“Functional MR is actually heart failure management,” Kapadia said. “Underlying problems such as atrial fibrillation (AF), coronary artery disease (CAD) and conduction abnormalities that cause heart failure in patients should be managed. Transcatheter or surgical treatment of functional MR should be considered after optimal medical therapy.”
Kapadia focused on four main treatment considerations, including different types of functional MR, clinical significance and severity of the disease, and related treatment options.
Types, clinical significance, severity, and options for functional MR
Functional MR etiology is related to dysfunction of left atrium and/or left ventricle and/or mitral annulus without an adequate compensatory change in the mitral valve leaflets.
“Restriction of mitral leaflets by the left atrium and/or left ventricle as well as dilatational of mitral annulus can all induce functional MR with a structurally “normal” mitral valve,” Kapadia said.
The significance of functional MR, he continued, depends greatly on the severity of MR, function of the left atrium and function of the left ventricle. “Good candidates for functional MR treatment are those with severe MR but good left atrium and left ventricle function,” Kapadia said.
In addition to objective echocardiography (ECG) measurements, holistic assessment of the patient to evaluate the severity of functional MR was also highlighted.

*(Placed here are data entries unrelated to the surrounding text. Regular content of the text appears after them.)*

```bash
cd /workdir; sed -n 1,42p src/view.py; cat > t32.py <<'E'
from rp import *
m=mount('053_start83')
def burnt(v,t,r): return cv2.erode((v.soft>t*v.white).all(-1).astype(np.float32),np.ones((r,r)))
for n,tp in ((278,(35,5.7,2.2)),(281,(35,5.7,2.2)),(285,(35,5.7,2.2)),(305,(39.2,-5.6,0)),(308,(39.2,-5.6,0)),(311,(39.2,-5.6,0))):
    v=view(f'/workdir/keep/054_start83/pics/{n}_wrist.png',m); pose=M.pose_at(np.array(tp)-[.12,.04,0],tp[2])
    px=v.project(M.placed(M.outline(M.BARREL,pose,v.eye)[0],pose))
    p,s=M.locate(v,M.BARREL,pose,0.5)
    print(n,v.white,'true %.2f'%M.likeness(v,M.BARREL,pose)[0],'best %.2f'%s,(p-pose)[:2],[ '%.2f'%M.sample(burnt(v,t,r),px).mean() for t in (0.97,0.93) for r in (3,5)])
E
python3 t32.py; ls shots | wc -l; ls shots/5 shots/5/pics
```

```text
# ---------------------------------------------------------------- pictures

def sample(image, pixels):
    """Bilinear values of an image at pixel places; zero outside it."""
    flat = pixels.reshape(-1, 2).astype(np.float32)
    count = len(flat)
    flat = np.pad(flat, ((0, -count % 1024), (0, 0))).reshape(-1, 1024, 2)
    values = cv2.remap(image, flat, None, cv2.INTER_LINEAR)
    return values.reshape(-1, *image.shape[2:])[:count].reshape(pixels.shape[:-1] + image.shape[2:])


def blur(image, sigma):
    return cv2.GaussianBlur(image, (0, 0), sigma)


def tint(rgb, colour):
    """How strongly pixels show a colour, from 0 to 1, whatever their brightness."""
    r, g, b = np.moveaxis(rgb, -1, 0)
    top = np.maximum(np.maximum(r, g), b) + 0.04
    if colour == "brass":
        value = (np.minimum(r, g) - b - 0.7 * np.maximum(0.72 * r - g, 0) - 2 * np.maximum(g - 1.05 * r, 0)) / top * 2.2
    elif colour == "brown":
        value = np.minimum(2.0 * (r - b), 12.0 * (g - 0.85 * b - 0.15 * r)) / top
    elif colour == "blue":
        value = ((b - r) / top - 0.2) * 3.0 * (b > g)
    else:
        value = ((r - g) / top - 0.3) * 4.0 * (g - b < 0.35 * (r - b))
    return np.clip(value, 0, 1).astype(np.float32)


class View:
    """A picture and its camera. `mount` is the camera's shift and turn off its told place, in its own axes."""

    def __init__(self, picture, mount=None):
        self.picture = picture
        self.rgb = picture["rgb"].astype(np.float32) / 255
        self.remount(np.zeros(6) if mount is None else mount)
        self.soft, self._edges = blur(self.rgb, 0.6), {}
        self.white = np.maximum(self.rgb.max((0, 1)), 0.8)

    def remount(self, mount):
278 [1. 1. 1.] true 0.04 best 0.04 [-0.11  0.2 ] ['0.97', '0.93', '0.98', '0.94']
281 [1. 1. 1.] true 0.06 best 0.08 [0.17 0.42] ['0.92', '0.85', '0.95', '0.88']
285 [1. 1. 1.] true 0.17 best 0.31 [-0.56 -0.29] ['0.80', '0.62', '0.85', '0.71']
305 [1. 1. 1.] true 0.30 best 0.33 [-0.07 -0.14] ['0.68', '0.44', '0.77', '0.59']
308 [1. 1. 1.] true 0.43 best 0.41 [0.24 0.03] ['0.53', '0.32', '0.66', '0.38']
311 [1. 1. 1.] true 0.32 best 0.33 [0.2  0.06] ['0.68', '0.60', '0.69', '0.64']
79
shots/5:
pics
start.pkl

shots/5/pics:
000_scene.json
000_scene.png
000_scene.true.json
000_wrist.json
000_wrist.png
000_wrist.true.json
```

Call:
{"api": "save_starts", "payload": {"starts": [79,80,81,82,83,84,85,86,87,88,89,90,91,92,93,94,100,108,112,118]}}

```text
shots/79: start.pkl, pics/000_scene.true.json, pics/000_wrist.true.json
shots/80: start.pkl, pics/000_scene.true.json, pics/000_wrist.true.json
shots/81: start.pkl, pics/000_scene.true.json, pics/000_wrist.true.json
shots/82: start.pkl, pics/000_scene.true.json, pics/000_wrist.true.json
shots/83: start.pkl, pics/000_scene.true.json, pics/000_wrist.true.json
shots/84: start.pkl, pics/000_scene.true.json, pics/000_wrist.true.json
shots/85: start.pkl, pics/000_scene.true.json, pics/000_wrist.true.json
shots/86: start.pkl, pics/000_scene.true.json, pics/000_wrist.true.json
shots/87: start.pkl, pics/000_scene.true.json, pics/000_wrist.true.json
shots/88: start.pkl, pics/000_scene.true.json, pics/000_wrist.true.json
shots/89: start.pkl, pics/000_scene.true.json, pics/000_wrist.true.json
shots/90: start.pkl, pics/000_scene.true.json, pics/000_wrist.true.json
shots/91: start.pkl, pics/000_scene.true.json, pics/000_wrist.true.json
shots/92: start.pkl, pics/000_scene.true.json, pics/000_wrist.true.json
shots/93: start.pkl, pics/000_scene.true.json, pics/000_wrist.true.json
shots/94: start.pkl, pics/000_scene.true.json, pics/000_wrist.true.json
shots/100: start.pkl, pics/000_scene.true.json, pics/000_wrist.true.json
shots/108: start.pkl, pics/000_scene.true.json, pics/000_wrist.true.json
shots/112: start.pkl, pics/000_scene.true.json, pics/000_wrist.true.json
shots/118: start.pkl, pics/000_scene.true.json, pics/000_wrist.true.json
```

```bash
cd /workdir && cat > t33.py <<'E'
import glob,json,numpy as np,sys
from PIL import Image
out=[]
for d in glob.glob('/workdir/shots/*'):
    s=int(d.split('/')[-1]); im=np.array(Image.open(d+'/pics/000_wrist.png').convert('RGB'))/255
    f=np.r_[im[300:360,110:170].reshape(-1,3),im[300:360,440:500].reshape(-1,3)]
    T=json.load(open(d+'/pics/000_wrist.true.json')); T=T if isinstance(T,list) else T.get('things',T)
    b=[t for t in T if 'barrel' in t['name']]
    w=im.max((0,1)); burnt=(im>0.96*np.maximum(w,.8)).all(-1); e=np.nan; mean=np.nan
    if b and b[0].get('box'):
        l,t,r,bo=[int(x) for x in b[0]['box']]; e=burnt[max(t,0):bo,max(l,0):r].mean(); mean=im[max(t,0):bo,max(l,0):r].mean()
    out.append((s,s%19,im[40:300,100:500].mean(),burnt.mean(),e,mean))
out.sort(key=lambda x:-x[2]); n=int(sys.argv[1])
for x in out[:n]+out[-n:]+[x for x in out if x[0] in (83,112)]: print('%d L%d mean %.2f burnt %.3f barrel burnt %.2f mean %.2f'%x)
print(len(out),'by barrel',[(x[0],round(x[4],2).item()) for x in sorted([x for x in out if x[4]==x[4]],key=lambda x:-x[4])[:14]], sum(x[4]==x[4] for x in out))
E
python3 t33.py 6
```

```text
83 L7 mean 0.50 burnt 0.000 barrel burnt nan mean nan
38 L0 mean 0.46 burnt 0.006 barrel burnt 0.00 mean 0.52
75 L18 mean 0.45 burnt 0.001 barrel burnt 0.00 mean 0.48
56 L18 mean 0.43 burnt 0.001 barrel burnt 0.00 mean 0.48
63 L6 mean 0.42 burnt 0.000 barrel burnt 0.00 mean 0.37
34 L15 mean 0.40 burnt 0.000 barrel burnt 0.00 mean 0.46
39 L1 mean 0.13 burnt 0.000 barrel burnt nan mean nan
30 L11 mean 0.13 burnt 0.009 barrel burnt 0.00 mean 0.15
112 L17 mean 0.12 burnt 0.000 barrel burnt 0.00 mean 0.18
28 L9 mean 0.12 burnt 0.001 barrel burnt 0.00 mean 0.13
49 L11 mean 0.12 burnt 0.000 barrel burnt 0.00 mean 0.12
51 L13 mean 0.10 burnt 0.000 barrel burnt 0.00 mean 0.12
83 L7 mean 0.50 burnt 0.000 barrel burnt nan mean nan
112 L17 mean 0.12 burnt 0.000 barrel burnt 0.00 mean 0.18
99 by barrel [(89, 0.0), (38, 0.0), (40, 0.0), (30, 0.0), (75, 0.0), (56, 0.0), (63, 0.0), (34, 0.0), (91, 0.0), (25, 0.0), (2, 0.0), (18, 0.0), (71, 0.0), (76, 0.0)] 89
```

“Assessment should include proper clinical history taking, full assessment of the mitral valve anatomy and function, as well as detail status of left atrium, left and right ventricles, Kapadia said. “Patients’ response to exercise and treatment should also be considered.” Kapadia highlighted the components that form comprehensive assessment, summing it up as “the art of medicine.”
Upon assessing the patient, the clinician must choose among several treatment options.
Various medical devices such as ICD and CRT are possible options for heart failure, hence also serve as therapeutic options for functional MR.
The European Society of Cardiology (ESC) as well as the American Heart Association and American College of Cardiology (AHA/ACC) guidelines currently recommend surgical repair for functional MR as a Class IIb recommendation (level of evidence, C) and the transcatheter approach upon failure of medical therapy.
“The most popular option in the U.S. for functional MR is the MitraClip,” Kapadia said. “Patient selection and procedural skill are the main factors for achieving good clinical outcomes in transcatheter-based therapy, which are important considerations when analyzing the results of functional MR trials.”
Presenting a patient case illustrating the use of Mitraclip in functional MR management, Kapadia outlined key aspects of echocardiography assessments using the TTE Echo, 3D Echo & MPR before Mitraclip implant and wrapped up the session with thoughts and tips on how to place a second Mitraclip and evaluation of the success of Mitraclip implantation.